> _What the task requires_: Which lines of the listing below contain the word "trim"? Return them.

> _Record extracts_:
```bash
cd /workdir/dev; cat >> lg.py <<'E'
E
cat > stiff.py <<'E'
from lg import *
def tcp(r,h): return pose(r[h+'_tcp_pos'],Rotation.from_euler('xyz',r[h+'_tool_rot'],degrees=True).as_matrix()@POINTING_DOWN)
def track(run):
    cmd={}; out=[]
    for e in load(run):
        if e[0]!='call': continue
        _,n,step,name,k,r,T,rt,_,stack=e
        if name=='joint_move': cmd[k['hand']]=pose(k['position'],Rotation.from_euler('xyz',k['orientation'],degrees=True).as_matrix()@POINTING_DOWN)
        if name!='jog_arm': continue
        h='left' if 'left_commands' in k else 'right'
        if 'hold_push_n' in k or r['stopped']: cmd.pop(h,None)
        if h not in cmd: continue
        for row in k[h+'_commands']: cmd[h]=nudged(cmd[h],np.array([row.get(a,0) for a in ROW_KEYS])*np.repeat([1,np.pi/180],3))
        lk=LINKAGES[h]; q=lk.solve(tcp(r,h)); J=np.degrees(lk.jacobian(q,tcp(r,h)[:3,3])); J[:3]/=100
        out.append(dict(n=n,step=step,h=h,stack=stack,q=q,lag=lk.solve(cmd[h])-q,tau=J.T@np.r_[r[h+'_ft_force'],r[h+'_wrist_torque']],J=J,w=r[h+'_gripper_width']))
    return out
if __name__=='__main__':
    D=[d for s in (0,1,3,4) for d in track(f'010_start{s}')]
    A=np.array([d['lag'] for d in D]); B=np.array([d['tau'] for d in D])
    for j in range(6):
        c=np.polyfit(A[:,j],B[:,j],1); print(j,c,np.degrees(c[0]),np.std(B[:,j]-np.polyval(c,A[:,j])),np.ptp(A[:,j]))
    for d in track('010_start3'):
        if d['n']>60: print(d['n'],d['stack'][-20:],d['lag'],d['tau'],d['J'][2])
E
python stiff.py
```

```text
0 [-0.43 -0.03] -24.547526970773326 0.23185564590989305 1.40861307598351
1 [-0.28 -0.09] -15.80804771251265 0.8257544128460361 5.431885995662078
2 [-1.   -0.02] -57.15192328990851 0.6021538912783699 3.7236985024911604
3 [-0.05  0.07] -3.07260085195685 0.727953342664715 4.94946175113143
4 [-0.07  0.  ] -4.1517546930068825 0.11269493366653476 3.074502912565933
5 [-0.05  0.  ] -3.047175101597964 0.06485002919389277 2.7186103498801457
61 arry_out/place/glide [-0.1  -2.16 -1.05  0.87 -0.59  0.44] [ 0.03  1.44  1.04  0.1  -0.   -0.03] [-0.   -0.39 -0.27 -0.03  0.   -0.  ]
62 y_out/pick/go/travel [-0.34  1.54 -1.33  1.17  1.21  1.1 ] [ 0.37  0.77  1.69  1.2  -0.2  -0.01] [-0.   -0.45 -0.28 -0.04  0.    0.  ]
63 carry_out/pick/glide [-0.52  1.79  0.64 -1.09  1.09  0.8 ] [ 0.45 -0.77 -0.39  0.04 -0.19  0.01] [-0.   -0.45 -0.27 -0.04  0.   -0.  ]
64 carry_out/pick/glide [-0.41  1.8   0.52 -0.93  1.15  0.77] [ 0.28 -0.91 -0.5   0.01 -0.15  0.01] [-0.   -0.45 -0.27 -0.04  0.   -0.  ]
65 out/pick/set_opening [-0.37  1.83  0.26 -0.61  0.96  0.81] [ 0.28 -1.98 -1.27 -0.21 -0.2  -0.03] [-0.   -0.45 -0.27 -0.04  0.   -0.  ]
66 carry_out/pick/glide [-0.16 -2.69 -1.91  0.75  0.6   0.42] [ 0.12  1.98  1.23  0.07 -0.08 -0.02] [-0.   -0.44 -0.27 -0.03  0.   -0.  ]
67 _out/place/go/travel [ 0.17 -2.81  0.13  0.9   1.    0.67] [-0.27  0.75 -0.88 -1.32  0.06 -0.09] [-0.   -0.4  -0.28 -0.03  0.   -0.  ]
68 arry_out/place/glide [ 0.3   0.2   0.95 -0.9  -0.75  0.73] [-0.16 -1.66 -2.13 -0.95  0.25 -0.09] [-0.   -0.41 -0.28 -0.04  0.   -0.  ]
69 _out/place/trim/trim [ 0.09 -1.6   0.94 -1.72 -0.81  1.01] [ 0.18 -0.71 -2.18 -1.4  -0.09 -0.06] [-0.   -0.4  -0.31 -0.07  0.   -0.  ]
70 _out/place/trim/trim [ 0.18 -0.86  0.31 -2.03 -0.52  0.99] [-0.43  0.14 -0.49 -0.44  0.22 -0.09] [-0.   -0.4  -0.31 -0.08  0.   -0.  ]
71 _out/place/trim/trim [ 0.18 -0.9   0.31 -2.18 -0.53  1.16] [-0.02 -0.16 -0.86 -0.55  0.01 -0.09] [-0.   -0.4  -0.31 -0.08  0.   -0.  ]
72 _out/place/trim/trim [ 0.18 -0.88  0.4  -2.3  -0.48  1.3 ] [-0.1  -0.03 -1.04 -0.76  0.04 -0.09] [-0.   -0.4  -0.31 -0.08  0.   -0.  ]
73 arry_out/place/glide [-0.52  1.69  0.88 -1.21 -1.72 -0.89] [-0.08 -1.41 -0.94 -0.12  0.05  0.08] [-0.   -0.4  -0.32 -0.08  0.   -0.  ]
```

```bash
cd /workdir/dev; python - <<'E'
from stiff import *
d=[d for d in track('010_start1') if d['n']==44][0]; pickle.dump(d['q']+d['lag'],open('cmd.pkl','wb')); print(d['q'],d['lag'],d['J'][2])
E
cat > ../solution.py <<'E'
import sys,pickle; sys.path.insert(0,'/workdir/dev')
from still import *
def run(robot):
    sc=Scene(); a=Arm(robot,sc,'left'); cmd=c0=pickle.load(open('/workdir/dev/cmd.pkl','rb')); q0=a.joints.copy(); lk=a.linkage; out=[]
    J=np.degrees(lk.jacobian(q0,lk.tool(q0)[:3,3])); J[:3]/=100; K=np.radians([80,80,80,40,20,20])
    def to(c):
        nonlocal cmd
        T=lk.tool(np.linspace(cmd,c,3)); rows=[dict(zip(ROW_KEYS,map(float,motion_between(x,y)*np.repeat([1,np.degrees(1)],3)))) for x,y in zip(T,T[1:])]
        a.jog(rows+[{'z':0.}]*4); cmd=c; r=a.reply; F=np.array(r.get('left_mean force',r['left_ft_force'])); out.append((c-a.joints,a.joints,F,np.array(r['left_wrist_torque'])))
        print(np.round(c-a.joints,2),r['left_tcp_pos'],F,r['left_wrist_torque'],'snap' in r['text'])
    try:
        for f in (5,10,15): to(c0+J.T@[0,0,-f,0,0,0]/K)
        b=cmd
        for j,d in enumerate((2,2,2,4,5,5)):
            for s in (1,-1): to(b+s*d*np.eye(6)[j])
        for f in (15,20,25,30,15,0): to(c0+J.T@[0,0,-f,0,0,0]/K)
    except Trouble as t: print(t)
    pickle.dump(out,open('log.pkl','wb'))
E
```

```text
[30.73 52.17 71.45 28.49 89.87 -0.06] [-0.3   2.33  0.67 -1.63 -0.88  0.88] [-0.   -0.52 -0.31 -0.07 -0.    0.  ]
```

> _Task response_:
69 _out/place/trim/trim [ 0.09 -1.6   0.94 -1.72 -0.81  1.01] [ 0.18 -0.71 -2.18 -1.4  -0.09 -0.06] [-0.   -0.4  -0.31 -0.07  0.   -0.  ]
70 _out/place/trim/trim [ 0.18 -0.86  0.31 -2.03 -0.52  0.99] [-0.43  0.14 -0.49 -0.44  0.22 -0.09] [-0.   -0.4  -0.31 -0.08  0.   -0.  ]
71 _out/place/trim/trim [ 0.18 -0.9   0.31 -2.18 -0.53  1.16] [-0.02 -0.16 -0.86 -0.55  0.01 -0.09] [-0.   -0.4  -0.31 -0.08  0.   -0.  ]
72 _out/place/trim/trim [ 0.18 -0.88  0.4  -2.3  -0.48  1.3 ] [-0.1  -0.03 -1.04 -0.76  0.04 -0.09] [-0.   -0.4  -0.31 -0.08  0.   -0.  ]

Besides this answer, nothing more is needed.